Presentation information


IAG Symposia » G06. Geodetic remote sensing

[G06-1] Troposphere monitoring I

Tue. Aug 1, 2017 1:30 PM - 3:00 PM Room 504+505 (Kobe International Conference Center 5F, Room 504+505)

Chairs: Yoshinori Shoji (Meteorological Research Institute Tsukuba) , Robert Heinkelmann (German Research Centre for Geosciences Potsdam GFZ)

1:30 PM - 1:45 PM

[G06-1-01] GNSS Remote Sensing at GFZ: Overview and Recent Results

Jens Wickert1, 2, Fadwa AlShawaf1, Christina Arras1, Milad Asgarimehr1, Galina Dick1, Stefan Heise1, Kristine Larson3, XingXing Li1, Cuixian Lu1, Markus Ramatschi1, Maximilian Semmling1, Torsten Schmidt1, Tzvetan Simeonov1,2, Sibylle Vey1, Florian Zus1, Harald Schuh1,2 (1.German Research Centre for Geosciences GFZ, Germany, 2.Technische Universitaet Berlin, Germany, 3.University of Colorada, Boulder, U.S.)

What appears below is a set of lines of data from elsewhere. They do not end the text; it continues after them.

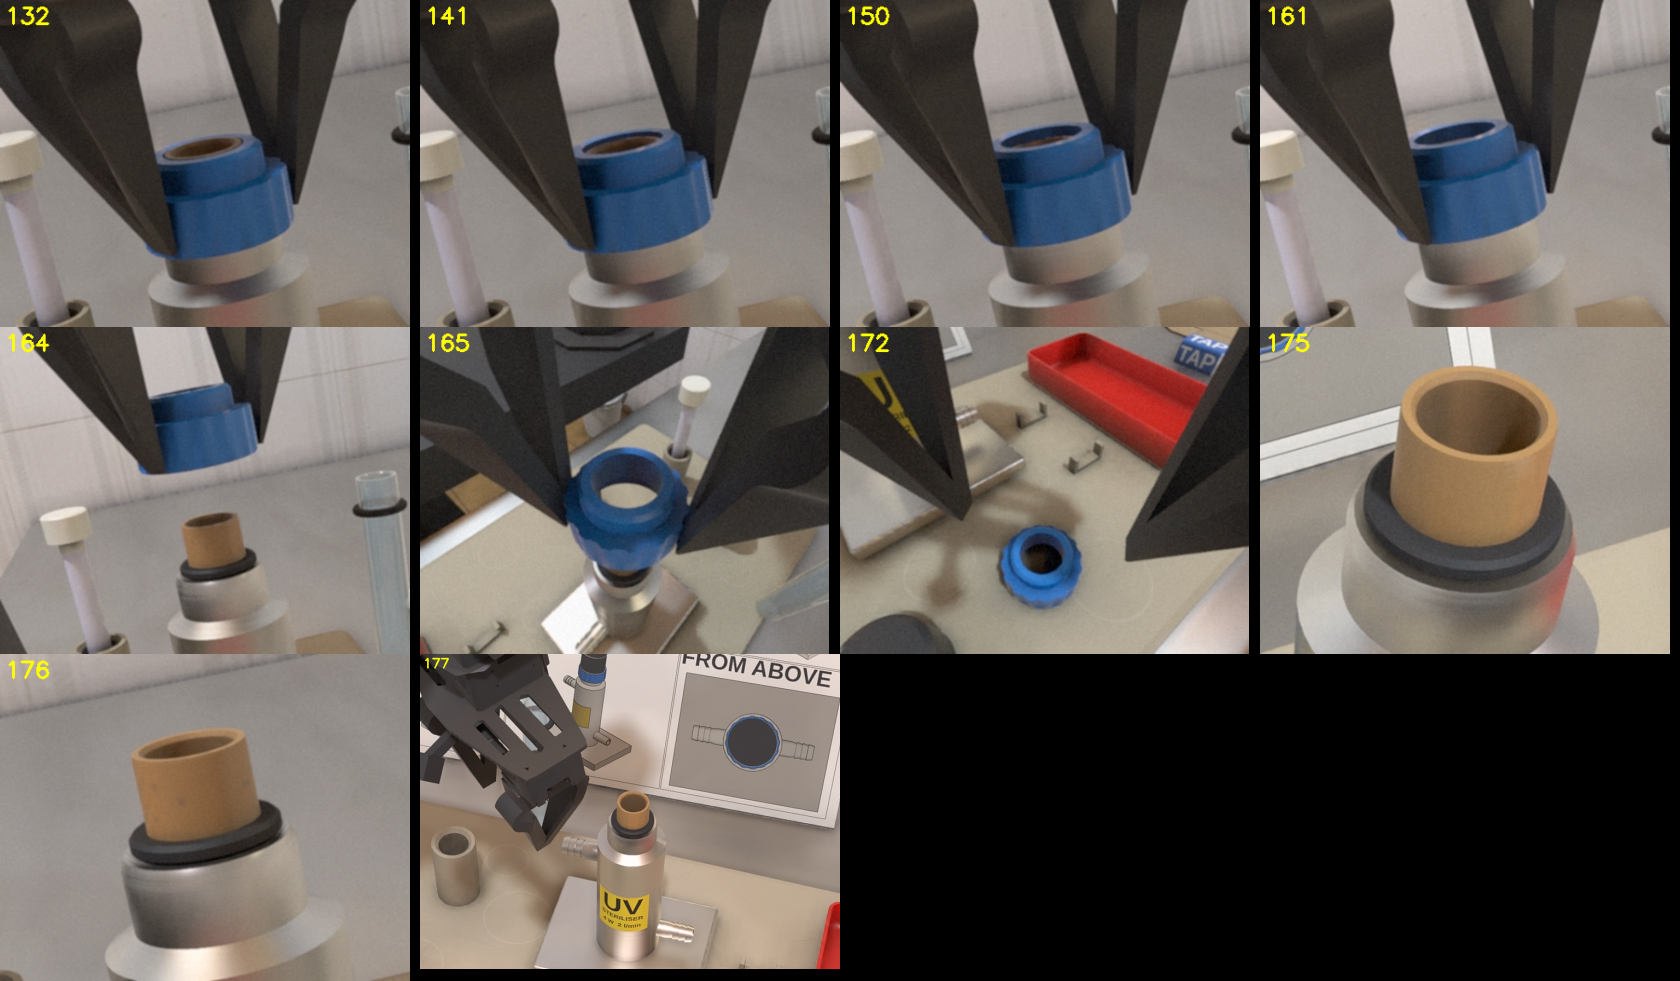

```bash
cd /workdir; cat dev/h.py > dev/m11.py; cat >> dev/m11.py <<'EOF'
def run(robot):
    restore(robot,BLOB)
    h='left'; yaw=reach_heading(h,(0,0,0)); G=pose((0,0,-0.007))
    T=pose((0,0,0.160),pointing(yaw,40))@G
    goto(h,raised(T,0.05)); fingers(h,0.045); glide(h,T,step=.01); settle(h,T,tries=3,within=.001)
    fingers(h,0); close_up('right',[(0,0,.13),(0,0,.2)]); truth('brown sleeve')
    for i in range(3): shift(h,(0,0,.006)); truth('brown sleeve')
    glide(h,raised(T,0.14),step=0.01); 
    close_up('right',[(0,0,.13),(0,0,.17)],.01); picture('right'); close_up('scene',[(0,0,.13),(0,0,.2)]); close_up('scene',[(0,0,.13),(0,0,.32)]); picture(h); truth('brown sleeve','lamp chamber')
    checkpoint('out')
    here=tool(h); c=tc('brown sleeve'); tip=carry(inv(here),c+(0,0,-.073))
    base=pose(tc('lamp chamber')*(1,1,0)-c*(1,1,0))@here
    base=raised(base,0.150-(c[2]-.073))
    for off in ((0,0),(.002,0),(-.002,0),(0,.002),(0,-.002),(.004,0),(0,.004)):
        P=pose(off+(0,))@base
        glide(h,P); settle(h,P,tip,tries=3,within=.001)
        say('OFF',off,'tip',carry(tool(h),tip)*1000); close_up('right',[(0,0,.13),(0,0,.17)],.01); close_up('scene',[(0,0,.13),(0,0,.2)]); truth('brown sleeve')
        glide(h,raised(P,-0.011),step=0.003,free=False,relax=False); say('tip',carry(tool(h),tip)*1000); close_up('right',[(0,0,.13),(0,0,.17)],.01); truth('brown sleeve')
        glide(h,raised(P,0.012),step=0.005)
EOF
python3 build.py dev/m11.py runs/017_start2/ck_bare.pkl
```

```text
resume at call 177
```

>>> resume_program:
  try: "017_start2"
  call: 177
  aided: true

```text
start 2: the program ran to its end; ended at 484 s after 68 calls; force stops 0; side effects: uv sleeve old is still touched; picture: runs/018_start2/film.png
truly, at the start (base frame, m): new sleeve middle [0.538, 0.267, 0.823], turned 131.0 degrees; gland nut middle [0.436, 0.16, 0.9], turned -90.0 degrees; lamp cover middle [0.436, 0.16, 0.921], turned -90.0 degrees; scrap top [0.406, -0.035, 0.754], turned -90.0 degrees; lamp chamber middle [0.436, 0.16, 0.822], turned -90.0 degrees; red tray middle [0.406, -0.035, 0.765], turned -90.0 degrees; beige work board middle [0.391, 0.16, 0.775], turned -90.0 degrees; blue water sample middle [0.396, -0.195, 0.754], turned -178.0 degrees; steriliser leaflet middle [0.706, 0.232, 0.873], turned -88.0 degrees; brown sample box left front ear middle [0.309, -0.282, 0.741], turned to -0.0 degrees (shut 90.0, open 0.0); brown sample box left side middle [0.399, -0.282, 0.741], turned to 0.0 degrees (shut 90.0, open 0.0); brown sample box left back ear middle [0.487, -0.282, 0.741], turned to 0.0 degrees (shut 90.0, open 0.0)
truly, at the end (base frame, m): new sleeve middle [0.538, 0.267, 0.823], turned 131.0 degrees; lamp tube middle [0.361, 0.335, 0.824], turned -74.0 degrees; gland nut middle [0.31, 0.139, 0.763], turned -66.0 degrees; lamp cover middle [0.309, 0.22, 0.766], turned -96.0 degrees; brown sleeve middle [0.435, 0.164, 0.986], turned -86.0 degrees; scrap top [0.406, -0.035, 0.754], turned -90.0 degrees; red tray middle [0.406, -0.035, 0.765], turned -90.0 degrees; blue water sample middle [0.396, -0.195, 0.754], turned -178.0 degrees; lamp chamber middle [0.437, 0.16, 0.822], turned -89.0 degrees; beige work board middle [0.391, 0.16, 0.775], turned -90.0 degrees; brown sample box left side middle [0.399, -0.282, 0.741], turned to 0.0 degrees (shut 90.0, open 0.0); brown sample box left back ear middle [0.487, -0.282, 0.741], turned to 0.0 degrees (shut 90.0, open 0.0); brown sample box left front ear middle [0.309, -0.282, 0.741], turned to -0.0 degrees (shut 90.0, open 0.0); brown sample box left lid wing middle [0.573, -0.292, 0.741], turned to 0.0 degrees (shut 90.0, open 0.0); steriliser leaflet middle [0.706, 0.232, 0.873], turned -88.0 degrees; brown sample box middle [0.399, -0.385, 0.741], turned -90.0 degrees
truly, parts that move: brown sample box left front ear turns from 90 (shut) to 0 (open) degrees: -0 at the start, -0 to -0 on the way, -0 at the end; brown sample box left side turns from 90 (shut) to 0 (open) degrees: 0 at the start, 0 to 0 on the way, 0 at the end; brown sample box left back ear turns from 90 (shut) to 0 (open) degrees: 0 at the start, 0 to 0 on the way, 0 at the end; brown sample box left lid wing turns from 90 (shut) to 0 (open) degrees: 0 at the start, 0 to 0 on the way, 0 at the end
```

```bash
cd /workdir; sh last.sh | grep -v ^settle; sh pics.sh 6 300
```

GNSS atmospheric remote sensing was successfully established during the last two decades and evolved into a major application for high precision GNSS. Globally distributed vertical profiles of refractivity, temperature and water vapour are derived from satellite based GNSS data (Radio Occultation, RO). Ground based measurements, provided by GNSS networks, allow for the derivation of vertically (IWV) or along the line-of-sight integrated water vapour (SWV). Another important GNSS remote sensing technique, the exploitation of Earth reflected signals (GNSS Reflectometry, GNSS-R) exhibits a huge potential for Earth Observation.
The status of the GNSS-RO experiments aboard the satellites GRACE-A, TerraSAR-X and TanDEM-X is reviewed. Examples of GNSS RO applications are given, as, e.g. climatological investigations of the global vertical temperature structure or the detection of ionospheric irregularities in the E-region. We also focus on ground based activities for GNSS water vapour monitoring. Observations of a global and regionally densified German network, with about 600 stations in total, are processed in near-real time to operationally provide IWV data. These data are assimilated into atmospheric models by several European weather centers. Current research activities are focused on the generation and meteorological application of GNSS based slant data, on real-time and multi-GNSS meteorology. In addition, climatological investigations are described to analyse long-term trends of the atmospheric water vapour over Germany but also as part of the Global Climate Observing System (GCOS) of the WMO (World Meteorological Organization).
Multipath data from standard GNSS receivers are used to derive information on soil moisture, vegetation and snow properties. We introduce selected research examples. We also review results from GNSS receivers aboard flight and ship platforms using the GNSS-R phase altimetry technique.